Читаем Последний берег полностью

– Прежде их хотя бы немного останавливала сложность и дороговизна операции, – говорил Валлентайн, принципиальный противник лоботомии и, значит, мой сторонник. – Фримен изобрел нечто элементарное, что никому не приходило в голову именно по причине своей ужасной простоты. Пациентка… Это была молодая девушка с параноидной шизофренией. Ее обездвижили электрошоком… Фримен подошел и оттянул ее веко. Открылся проток слезной железы. В него он поместил заостренный конец инструмента. Вы знаете, какая тонкая кость в орбитальной впадине. Один легкий удар молотком… Я услышал, как кость хрустнула. Инструмент был на глубине двух дюймов, когда Фримен отвел ручку в сторону – так далеко, насколько позволяла глазница… Потом он сунул в отверстие петлю и стал проворачивать ее… Господи, это выглядело так, словно он хотел достать пробку из винной бутылки! И тут я ушел. Мне пришлось уйти, потому что я должен был посетить туалетную комнату. Но туда я не дошел, меня стошнило в коридоре. А Фримен продолжал свою работу. Операция была проведена блестяще, девушка проснулась здоровой, она прекрасно себя чувствовала, только вокруг глаз у нее были синяки. Ее больше не беспокоили галлюцинации. Ее вообще мало что беспокоило… Фримен назвал ее умницей и посоветовал приобрести в больничном киоске темные очки – в этом заключались послеоперационные процедуры…
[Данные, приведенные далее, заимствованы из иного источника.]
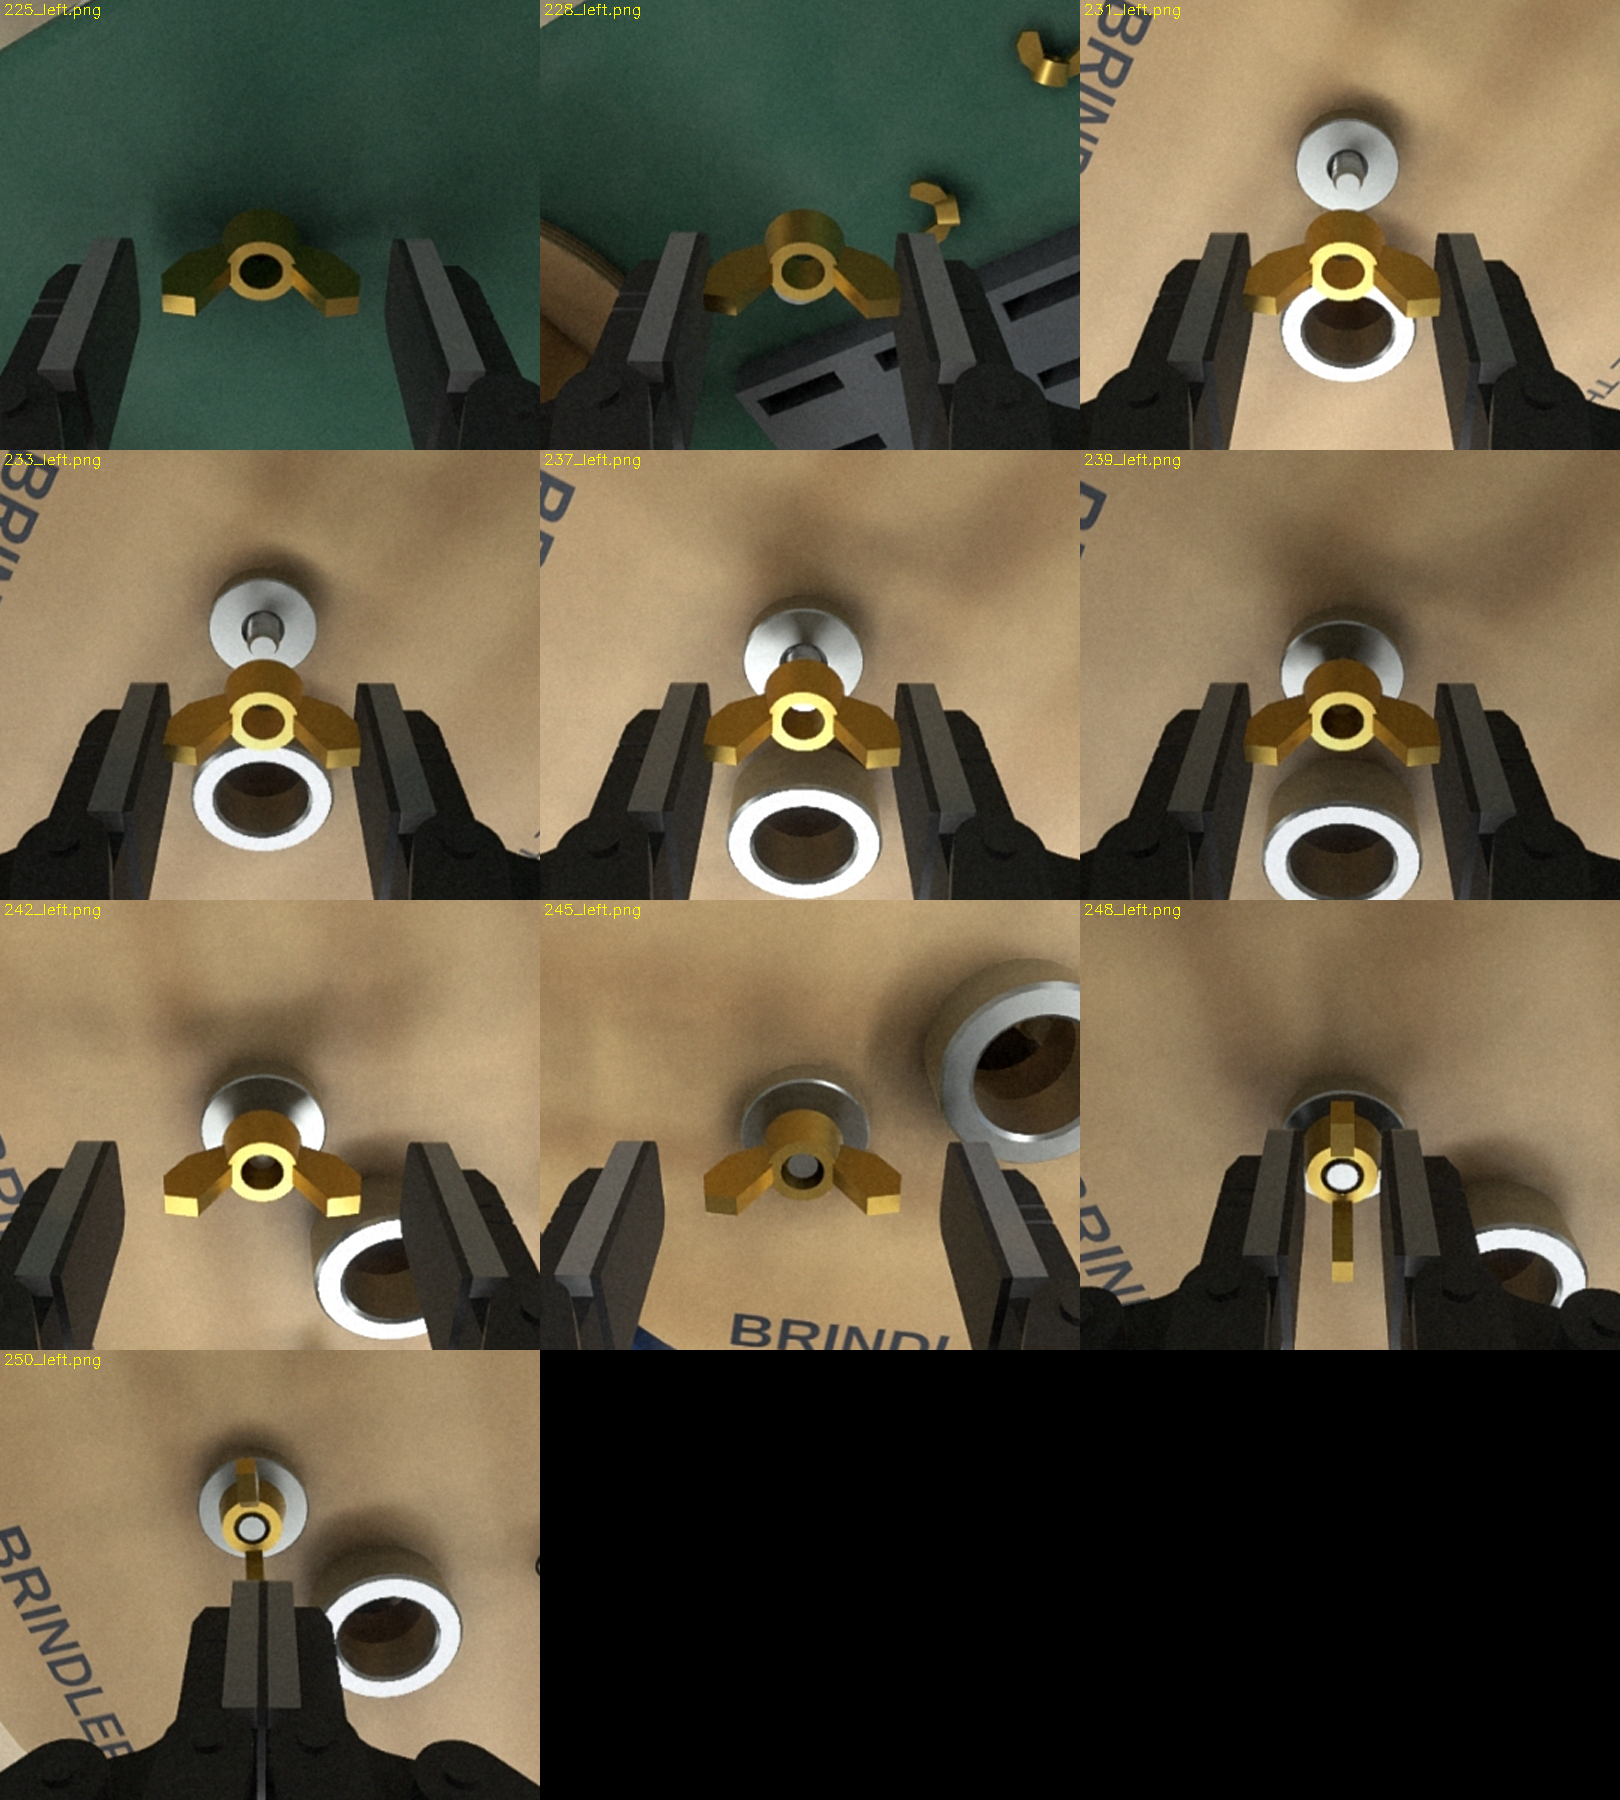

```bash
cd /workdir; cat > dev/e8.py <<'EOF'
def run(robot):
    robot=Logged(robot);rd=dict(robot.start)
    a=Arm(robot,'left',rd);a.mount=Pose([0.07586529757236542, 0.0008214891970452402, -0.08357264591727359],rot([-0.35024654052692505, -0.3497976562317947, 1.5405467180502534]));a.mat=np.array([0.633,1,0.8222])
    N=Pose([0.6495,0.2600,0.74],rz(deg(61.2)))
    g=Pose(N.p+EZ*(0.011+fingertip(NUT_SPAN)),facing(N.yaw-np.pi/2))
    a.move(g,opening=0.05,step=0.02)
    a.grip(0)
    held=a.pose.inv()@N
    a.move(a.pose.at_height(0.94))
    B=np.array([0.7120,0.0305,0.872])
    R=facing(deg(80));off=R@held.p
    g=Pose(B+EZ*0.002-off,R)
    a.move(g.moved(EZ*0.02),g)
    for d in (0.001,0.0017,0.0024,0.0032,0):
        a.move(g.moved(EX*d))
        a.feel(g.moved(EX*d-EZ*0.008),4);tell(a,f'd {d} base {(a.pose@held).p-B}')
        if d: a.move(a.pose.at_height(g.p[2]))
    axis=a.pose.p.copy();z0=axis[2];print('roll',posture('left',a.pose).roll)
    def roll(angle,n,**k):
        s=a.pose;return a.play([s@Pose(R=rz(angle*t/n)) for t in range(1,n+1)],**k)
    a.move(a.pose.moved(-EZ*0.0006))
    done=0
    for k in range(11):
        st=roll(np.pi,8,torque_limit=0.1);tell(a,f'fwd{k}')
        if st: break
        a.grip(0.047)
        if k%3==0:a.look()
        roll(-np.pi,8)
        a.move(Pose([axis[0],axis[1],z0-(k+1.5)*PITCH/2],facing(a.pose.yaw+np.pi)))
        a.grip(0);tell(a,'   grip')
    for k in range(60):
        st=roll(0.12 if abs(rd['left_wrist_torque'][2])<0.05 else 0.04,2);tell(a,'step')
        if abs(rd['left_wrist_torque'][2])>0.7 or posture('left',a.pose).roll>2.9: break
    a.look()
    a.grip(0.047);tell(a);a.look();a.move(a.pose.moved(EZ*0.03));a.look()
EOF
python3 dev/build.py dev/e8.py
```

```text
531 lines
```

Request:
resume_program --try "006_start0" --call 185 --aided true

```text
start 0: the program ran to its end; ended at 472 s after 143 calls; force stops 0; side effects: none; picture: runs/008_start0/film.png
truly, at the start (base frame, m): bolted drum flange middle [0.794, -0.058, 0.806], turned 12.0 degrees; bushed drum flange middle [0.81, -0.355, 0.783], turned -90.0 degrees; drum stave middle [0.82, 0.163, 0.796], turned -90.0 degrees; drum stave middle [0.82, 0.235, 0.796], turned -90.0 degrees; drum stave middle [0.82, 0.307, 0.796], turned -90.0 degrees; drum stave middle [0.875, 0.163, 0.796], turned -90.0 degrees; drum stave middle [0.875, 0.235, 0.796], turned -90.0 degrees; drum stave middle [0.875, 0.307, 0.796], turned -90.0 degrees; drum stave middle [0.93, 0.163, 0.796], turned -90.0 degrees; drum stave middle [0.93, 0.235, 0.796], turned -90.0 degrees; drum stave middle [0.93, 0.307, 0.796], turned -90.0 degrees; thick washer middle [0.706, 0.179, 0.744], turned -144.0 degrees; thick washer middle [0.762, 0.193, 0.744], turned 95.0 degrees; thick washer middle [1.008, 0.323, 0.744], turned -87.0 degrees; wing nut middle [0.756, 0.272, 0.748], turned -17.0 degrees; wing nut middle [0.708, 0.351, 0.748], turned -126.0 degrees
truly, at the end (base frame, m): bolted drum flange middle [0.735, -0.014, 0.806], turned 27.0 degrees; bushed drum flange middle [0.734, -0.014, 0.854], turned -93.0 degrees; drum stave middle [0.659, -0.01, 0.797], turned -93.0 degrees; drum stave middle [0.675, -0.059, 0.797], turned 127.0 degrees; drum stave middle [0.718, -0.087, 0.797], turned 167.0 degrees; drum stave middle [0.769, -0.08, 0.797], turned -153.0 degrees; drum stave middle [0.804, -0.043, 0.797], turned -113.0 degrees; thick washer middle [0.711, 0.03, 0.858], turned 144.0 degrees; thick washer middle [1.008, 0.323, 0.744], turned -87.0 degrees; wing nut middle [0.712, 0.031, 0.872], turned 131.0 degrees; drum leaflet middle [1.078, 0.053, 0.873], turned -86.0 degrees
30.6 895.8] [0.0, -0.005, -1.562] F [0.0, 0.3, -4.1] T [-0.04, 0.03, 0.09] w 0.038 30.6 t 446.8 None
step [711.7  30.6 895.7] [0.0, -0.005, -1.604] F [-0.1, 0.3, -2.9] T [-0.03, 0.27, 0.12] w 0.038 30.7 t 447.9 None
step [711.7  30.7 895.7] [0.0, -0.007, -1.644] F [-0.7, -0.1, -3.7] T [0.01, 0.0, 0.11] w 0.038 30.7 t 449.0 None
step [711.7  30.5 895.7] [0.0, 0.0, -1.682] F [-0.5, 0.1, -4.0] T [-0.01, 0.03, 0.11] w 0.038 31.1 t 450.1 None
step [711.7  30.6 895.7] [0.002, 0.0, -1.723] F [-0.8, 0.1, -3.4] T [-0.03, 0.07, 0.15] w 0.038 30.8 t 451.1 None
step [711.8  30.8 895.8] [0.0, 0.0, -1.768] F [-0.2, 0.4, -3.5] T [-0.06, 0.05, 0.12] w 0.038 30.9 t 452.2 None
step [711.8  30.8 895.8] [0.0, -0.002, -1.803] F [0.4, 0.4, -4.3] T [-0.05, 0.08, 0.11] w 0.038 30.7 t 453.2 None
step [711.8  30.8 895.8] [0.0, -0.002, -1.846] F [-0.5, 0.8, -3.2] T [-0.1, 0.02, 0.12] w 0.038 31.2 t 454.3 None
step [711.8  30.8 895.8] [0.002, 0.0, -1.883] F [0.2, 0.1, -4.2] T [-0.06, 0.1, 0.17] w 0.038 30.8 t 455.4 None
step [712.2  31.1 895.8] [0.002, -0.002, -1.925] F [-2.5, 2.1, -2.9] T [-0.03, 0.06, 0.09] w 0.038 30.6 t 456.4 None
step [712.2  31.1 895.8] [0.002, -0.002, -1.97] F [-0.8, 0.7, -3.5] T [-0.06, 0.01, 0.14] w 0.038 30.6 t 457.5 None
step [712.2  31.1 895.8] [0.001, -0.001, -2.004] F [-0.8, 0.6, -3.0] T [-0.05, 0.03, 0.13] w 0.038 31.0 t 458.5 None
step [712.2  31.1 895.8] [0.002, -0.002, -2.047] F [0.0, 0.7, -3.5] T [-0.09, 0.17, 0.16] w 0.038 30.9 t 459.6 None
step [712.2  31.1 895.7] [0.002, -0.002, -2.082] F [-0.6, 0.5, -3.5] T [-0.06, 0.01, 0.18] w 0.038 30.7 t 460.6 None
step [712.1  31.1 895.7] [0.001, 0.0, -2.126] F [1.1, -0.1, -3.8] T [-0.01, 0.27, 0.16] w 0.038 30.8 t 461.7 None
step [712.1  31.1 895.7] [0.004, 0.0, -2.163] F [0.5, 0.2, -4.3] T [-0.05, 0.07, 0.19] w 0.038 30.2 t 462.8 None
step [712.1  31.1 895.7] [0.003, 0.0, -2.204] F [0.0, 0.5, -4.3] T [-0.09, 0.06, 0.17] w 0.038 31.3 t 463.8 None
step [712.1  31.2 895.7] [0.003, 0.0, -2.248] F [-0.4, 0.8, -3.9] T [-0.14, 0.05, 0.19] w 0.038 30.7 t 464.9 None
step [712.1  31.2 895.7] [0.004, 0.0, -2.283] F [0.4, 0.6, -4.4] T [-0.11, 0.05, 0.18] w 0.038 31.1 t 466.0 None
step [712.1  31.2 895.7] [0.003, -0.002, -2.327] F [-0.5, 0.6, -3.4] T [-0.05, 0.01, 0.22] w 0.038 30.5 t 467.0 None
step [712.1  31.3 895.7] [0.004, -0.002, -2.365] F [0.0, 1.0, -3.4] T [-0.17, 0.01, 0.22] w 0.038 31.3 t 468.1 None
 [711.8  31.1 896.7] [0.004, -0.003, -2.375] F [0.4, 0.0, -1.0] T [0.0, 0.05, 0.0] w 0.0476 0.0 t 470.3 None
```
Фримен назвал это трансорбитальной лоботомией. Он сказал, что это – его подарок всем психиатрам – психохирургическая методика, которую они смогут применять, когда сочтут нужным, самостоятельно, не нуждаясь в помощи квалифицированного хирурга или даже анестезиолога. Я был в ужасе. Даже напарник Фримена, доктор Уоттс, был в ужасе. Он все же нейрохирург, он понимал значение только что показанного нам спектакля. Психиатр получал неограниченную власть над людьми, над их душами и жизнями, мог по желанию вырезать из нее любые куски…

Вероятно, противоречия между Фрименом и Уоттсоном стали непримиримыми, потому что вскоре они разошлись, хотя и продолжали дискутировать на конференциях и страницах журналов. Уоттс утверждал, что лоботомия должна быть последним средством, к которому стоит прибегать в тех случаях, когда уже ничего больше не помогает. Но Фримену вскружили голову новые возможности. Он заявил, что вопрос применения лоботомии следует рассматривать, когда душевнобольному пациенту не становится лучше после шести месяцев консервативной терапии.

Полгода, и только! Действительно, к чему ждать, если можно послужить к вящей славе психохирурга? По шкале Фримена, Жанна уже даже перезрела, она-то лечилась не один год.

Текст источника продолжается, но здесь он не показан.